We used the default cache settings, but this can and should be tailored to your requirements. If you have a system with relatively few users or one where most of the activity is concentrated on relatively few files, you can speed performance by reducing the size of the cache and, thus, disk activity needed to find files. Systems with large numbers of users or broad demand for files are better served by large caches.
File size plays a role too. Magneto-optical media come in several different formats; 512 bytes per sector, 1024 bytes per sector and 2048 bytes per sector. Fewer bytes per sector reduces storage capacity somewhat, but systems that have large numbers of small file transactions can be sped up by these types of disks. In our tests we mixed up the different types of disks. In an application environment, you should be able to optimize your storage devices and disk formatting.
Many systems offer you a choice between proprietary and non-proprietary formats. Proprietary formats give better speed but tie you to that software. In our tests, we encountered the whole gamut of disk format support. Kofax only supported its own proprietary format. SmartStor only supported standard formats like NTFS and UDF. OTG supported its own proprietary format and NTFS.
OTGs Disk Xtender was the fastest system in both throughput and response time. All the systems we tested would be fast enough for small systems with one or two dozen users. In these environments, ease of use and cost are important factors. Both SmartStor and Ascent Storage were easy to use and provided plenty of speed.
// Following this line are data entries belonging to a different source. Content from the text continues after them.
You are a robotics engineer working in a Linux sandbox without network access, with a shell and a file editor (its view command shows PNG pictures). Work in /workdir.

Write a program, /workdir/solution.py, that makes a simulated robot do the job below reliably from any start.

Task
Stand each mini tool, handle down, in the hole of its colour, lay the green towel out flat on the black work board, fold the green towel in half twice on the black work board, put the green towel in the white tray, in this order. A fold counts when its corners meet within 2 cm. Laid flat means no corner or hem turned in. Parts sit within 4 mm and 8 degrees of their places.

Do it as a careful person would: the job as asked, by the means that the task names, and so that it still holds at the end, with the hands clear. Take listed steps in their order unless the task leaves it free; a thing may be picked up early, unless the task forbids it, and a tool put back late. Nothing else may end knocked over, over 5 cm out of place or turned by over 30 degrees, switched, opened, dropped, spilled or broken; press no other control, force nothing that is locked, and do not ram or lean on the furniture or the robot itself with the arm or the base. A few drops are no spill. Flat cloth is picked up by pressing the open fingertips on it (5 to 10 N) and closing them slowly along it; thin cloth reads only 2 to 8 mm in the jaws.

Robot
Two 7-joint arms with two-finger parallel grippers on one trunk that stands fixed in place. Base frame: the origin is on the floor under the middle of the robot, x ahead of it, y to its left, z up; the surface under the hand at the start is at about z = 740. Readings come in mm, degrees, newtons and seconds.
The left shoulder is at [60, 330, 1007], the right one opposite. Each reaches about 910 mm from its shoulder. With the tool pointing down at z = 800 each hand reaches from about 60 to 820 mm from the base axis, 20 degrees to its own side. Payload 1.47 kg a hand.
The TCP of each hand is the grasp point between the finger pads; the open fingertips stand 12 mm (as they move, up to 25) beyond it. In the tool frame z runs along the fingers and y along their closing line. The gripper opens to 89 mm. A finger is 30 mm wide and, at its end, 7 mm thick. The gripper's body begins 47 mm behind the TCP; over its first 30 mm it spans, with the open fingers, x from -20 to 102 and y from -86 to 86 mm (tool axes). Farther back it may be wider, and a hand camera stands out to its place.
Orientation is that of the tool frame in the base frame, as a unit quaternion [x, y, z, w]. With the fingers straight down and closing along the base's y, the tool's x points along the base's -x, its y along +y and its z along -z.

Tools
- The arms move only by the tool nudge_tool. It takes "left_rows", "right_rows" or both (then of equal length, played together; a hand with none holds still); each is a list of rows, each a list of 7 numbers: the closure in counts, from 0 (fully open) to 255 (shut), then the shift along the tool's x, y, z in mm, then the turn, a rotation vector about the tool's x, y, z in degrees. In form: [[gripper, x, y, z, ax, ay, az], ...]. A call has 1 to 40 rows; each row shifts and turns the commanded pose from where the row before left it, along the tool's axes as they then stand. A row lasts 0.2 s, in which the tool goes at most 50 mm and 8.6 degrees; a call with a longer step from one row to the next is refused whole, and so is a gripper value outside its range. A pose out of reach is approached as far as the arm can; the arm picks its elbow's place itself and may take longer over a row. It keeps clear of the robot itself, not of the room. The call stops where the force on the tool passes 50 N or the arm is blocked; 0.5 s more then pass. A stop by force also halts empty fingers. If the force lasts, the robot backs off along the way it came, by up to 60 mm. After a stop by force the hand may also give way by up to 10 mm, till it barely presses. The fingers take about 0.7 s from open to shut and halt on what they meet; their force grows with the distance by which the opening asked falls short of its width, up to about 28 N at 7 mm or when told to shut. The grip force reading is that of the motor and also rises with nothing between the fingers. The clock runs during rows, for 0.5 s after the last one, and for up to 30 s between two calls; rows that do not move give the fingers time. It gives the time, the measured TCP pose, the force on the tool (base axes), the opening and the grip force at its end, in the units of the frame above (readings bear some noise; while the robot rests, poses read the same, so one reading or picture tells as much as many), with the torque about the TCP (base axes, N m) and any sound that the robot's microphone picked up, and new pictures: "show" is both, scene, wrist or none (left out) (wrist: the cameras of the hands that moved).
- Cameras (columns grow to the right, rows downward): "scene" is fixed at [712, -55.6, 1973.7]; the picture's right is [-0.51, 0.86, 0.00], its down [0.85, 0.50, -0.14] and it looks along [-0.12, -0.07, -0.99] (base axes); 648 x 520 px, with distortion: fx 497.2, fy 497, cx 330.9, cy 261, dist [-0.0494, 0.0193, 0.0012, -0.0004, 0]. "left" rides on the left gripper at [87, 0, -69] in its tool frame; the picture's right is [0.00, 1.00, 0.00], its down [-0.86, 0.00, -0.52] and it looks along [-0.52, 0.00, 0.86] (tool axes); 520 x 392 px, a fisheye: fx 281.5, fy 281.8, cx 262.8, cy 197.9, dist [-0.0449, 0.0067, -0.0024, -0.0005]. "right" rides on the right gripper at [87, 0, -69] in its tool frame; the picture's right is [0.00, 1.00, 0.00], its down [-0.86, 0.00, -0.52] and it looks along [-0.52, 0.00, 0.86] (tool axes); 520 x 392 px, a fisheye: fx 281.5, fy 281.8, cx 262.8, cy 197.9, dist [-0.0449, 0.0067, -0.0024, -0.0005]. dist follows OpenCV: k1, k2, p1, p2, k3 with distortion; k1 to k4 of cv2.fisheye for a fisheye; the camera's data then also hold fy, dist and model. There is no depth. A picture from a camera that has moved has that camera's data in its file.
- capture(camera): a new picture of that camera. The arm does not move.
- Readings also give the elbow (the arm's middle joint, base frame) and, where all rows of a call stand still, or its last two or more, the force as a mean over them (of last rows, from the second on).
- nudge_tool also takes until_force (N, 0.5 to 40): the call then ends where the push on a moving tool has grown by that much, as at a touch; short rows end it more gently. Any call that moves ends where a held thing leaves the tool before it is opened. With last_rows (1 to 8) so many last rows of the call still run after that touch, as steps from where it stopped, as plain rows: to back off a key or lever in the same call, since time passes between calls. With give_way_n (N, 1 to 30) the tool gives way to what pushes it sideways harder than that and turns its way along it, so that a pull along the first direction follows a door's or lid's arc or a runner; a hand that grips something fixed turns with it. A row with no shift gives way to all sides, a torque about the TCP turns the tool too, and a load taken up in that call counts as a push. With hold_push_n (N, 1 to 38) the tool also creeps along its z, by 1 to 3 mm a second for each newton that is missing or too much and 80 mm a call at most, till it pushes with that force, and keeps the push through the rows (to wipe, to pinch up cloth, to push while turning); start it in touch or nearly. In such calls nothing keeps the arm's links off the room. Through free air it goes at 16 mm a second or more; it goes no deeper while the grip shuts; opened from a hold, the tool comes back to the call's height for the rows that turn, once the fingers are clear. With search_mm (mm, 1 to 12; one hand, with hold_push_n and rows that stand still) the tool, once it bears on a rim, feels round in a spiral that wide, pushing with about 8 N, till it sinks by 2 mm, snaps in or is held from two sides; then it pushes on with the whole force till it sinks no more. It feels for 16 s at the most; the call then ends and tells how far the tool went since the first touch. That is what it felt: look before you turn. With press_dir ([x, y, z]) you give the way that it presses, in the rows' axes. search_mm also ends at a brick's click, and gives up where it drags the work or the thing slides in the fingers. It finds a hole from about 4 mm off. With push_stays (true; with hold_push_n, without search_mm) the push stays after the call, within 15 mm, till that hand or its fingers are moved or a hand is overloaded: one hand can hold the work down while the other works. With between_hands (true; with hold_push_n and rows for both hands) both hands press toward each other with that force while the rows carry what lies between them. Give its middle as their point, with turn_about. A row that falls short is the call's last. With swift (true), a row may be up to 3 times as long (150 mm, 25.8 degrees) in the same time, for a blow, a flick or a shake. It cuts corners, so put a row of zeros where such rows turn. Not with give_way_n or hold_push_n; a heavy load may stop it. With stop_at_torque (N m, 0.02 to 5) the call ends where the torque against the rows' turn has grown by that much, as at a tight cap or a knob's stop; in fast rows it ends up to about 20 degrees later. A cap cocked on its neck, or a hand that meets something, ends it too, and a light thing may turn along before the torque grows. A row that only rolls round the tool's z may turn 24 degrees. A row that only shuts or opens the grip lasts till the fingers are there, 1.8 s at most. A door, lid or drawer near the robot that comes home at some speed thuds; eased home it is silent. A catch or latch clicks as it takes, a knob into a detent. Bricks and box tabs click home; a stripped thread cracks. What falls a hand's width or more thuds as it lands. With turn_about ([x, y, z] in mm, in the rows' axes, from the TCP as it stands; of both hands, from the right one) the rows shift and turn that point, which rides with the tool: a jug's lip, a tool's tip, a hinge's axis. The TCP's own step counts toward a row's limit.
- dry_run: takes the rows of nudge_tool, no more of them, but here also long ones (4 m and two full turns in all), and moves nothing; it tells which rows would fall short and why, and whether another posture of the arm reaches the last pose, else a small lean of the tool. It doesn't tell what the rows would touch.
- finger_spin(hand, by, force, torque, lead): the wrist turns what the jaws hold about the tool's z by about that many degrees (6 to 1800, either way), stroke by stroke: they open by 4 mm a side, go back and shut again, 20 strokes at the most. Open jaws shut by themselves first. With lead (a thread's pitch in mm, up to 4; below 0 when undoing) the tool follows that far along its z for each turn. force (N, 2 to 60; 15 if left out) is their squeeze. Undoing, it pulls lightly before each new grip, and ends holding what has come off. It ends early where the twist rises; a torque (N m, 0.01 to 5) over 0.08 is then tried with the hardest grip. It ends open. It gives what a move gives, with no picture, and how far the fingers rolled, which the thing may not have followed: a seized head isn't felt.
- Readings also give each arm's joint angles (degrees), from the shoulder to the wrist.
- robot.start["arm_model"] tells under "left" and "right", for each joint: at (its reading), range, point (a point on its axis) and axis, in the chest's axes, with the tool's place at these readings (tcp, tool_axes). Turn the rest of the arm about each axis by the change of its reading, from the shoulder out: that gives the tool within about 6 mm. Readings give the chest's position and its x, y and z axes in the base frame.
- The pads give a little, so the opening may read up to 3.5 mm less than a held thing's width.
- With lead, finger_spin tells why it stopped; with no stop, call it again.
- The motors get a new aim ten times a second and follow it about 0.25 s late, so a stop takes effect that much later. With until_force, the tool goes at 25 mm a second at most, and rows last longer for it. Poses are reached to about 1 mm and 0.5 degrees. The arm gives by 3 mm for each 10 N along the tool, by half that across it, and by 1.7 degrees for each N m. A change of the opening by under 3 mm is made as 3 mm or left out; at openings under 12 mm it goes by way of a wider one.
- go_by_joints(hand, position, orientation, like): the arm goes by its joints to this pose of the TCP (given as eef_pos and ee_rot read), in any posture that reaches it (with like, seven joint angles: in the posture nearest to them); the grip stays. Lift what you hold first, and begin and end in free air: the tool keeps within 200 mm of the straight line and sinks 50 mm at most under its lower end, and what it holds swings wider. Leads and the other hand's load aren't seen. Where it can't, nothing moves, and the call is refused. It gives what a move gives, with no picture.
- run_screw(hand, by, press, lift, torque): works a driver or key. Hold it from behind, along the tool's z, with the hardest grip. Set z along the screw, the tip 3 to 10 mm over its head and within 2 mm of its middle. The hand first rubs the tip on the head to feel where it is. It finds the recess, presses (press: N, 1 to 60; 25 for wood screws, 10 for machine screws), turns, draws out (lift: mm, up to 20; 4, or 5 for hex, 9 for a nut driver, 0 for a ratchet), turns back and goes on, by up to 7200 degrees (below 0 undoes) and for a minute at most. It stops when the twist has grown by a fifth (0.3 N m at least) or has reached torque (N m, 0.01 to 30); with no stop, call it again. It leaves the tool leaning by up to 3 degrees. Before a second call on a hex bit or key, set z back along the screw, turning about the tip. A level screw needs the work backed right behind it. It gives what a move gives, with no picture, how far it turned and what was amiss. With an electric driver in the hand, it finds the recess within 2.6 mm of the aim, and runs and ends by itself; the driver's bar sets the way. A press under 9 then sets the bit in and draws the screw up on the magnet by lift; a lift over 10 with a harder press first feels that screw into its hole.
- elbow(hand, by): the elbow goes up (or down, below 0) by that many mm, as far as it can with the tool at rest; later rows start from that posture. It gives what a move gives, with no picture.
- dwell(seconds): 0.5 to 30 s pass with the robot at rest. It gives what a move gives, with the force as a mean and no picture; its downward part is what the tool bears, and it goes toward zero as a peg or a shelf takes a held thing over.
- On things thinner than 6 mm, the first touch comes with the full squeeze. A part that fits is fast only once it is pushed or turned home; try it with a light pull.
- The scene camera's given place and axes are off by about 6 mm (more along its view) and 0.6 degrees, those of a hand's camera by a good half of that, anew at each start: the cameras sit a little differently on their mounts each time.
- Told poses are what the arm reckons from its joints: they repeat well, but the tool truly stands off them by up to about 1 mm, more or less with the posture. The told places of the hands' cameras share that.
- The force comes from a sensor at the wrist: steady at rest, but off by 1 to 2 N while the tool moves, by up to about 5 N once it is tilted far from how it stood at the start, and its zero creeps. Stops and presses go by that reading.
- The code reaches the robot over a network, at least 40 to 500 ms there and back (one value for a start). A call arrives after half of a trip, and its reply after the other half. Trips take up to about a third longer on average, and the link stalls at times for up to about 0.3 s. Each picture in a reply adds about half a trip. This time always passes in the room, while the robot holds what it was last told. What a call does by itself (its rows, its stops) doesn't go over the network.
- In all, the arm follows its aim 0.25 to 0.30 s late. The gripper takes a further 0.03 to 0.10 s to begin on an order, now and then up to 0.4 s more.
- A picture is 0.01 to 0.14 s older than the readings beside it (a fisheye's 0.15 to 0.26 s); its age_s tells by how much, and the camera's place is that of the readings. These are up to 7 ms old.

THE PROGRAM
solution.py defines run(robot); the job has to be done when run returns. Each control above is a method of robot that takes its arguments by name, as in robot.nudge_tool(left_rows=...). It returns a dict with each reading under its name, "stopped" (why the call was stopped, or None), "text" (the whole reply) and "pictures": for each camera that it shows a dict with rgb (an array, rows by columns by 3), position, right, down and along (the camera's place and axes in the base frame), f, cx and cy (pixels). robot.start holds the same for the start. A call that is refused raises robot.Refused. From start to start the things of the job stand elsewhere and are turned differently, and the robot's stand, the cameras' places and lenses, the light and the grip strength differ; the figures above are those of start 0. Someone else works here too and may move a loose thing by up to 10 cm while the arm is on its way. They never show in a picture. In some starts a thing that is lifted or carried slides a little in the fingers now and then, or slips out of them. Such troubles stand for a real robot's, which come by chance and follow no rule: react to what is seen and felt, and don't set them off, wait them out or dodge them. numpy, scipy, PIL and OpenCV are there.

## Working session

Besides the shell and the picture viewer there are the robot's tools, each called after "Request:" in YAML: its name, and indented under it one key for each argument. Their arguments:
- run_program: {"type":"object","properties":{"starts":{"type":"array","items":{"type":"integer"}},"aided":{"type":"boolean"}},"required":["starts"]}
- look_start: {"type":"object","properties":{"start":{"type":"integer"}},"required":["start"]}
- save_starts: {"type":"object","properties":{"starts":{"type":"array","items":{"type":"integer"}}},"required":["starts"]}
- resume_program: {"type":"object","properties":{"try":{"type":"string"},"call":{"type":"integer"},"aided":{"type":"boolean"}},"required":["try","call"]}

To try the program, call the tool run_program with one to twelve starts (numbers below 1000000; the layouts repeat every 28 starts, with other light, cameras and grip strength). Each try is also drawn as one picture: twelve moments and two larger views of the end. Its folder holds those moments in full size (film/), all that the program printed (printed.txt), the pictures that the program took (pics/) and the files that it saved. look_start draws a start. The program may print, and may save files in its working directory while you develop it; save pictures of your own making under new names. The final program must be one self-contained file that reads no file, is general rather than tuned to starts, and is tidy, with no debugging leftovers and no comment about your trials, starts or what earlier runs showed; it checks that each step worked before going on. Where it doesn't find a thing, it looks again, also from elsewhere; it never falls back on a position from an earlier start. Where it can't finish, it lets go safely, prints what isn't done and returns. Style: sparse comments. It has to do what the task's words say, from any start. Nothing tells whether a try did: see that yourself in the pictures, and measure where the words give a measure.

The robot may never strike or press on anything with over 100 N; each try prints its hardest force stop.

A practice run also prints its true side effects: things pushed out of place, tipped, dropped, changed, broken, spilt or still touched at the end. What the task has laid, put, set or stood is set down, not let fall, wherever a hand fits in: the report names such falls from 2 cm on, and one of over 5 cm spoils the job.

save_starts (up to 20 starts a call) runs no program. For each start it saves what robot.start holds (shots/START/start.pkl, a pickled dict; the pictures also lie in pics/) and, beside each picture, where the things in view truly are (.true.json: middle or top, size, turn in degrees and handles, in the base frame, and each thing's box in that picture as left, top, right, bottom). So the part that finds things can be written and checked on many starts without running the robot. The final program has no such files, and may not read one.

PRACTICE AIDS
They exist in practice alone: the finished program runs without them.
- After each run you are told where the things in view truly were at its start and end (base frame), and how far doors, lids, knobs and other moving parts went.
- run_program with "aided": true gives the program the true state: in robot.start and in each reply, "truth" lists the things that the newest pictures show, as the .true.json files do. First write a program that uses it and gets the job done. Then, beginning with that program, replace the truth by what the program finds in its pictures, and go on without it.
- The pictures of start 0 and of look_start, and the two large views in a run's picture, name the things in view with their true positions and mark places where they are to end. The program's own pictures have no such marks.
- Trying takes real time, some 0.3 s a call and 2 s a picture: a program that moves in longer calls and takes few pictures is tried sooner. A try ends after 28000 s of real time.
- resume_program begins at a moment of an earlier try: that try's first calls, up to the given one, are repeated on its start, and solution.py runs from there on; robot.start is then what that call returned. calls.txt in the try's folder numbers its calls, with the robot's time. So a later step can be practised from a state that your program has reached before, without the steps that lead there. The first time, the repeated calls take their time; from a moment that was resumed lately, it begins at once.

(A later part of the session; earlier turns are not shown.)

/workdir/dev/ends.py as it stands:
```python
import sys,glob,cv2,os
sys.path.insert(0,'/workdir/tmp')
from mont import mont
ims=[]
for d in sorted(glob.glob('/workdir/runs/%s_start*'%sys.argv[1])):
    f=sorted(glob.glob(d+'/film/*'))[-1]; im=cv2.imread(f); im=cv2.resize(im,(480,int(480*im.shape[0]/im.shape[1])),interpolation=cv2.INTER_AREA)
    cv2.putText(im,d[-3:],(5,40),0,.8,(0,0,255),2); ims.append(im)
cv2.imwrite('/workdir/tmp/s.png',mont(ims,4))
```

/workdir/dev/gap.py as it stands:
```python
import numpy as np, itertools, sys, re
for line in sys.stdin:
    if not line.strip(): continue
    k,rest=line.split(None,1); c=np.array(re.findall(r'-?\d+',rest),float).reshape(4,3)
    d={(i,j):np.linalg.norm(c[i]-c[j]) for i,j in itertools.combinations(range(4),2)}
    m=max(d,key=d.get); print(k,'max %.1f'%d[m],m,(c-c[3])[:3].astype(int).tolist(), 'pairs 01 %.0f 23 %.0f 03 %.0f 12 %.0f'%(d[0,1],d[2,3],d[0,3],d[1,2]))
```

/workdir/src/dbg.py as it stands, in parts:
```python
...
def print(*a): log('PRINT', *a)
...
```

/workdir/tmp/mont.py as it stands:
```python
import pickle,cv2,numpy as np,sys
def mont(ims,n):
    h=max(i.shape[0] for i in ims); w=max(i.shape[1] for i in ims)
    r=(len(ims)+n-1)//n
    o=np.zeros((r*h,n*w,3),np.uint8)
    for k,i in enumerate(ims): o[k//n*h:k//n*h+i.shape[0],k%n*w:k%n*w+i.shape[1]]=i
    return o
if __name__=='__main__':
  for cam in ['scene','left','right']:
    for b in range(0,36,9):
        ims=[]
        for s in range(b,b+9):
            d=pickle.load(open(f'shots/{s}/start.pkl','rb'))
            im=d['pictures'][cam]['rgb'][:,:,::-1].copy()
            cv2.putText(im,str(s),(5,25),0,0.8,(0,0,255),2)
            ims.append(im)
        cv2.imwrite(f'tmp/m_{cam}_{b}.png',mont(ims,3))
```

While Ascent Storage had better automation, SmartStors better slot management and reliance on standard disk formats made it easier to manage and more versatile in reading files outside the jukebox management system.
If we were building a storage management system for a large enterprise, our first choice would be OTGs Disk Xtender. It was faster and offered a greater range of options for system administration and remote management. L.R.
Ascent Storage 4.0
Irvine, CA,
714-727-1733
www.kofax.com
Operating Systems: NT, Netware
Disk formats: WORM, MO, CD, DVD-RAM
Comment: Easy to set up and easy to use. As close to plug-and-play as jukeboxes can get.
Price: 20 slots = $3,500; 500 slots = $35,000.
Reader Service Number 220 at ProductInfo
SmartStor 3.0
Andover, MA
978-623-3300
www.smartstorage.com
Operating systems: Windows NT, Unix, Netware
Disk formats: WORM, MO, CD, DVD-RAM
Comment: Smart Storage supplies separate products for managing MO and CD/DVD: SmartStor Archive (CD and DVD)and SmartStor Archive for MO.
Price: SmartStor Archive = $500$15,000; SmartStor Archive for MO = $1,000 $22,000
Reader Service Number 221 at ProductInfo
Disk Xtender 4.1
Bethesda, MD
301-897-1400
www.otg.com
Operating system: Windows NT
Disk formats: WORM, MO, CD
Tape formats: DLT, DDS, 8 mm, MLR 1
Comment: Disk Xtender is part of a large family of document management products. More comprehensive than jukebox management, Disk Xtender also manages tape libraries. There is no DVD-RAM support.